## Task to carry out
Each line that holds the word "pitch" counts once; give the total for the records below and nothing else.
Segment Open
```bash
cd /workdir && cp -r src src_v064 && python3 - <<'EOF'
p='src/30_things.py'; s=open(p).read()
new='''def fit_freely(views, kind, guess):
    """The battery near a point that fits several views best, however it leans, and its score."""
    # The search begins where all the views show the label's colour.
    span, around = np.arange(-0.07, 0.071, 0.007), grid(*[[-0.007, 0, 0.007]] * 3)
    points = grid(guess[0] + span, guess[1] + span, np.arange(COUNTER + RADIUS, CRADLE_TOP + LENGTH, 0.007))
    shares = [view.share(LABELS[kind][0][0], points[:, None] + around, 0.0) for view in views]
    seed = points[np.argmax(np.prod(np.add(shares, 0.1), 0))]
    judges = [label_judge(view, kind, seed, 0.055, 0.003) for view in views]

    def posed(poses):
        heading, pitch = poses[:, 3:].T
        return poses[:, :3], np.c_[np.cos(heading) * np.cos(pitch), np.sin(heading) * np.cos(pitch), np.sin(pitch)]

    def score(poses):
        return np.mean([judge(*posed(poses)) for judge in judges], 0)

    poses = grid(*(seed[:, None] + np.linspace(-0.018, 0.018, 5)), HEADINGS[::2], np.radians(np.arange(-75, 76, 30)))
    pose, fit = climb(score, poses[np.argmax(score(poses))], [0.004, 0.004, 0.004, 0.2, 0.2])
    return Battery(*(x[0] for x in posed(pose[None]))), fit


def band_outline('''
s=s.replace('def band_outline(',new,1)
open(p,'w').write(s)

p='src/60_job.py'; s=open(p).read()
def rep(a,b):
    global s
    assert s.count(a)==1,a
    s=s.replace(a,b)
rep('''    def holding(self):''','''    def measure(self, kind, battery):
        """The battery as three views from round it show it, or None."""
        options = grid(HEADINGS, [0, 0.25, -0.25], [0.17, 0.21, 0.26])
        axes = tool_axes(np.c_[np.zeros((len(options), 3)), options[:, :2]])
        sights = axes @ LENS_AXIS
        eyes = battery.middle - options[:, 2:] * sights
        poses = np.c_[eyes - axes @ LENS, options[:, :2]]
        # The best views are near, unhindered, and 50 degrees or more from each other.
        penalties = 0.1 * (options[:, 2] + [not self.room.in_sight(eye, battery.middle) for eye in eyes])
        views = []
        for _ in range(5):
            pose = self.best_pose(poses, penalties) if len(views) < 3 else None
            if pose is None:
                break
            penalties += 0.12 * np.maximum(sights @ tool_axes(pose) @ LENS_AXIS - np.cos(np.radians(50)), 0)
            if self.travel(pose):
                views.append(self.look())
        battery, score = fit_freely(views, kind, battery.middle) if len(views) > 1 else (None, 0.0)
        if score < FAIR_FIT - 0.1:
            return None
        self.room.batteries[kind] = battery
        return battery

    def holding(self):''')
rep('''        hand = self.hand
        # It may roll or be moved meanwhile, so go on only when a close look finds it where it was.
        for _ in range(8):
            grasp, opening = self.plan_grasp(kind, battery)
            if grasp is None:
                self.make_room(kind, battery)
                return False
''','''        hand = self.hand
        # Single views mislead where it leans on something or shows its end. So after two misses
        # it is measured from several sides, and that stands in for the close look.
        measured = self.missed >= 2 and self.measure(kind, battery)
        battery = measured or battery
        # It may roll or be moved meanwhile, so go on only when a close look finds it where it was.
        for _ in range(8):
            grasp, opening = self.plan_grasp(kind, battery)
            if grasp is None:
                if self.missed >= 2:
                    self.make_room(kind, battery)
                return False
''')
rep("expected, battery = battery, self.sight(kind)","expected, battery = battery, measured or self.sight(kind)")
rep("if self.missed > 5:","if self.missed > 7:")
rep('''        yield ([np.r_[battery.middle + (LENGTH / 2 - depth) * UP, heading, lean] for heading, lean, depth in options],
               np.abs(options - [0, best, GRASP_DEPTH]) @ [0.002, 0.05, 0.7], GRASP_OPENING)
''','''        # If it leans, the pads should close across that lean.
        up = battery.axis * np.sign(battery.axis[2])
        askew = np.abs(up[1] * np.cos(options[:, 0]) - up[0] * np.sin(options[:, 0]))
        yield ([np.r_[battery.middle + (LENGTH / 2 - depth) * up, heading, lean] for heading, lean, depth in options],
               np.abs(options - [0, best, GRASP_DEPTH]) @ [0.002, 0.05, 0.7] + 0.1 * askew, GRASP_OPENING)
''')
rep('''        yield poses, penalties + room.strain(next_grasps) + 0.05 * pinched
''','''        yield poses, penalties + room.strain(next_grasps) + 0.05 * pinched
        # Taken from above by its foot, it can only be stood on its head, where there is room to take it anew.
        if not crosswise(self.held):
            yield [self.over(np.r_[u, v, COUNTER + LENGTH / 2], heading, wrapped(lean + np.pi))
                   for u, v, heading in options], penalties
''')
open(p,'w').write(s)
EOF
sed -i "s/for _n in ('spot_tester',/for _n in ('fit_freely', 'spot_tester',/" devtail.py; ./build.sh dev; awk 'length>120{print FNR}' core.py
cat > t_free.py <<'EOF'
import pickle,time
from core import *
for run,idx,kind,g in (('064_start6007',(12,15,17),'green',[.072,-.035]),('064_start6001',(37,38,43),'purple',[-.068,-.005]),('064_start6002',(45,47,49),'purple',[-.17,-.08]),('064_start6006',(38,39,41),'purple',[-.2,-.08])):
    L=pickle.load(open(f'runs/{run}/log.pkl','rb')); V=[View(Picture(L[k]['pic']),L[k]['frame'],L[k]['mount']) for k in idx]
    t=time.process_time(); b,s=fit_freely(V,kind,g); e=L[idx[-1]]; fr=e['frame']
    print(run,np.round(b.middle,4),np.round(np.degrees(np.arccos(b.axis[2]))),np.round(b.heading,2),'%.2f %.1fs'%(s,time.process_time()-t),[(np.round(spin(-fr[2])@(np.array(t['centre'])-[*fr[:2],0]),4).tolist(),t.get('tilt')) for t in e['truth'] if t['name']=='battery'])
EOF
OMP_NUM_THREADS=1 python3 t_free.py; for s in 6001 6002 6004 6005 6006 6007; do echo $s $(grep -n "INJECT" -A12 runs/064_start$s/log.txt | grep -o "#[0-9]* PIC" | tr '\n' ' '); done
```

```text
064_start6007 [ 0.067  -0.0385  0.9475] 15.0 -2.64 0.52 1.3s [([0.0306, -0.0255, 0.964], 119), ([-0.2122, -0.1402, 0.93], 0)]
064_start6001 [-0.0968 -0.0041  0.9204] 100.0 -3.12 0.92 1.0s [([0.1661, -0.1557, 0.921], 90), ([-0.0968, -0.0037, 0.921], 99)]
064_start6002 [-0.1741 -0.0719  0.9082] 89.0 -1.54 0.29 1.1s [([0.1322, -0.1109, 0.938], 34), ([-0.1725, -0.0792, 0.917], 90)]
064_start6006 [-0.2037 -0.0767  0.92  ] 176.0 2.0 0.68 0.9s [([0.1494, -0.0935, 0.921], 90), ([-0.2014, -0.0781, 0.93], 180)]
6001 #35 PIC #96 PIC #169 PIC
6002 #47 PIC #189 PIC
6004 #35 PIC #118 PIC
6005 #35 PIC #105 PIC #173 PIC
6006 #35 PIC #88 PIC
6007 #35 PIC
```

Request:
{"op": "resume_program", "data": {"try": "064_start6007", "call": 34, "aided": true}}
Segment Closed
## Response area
2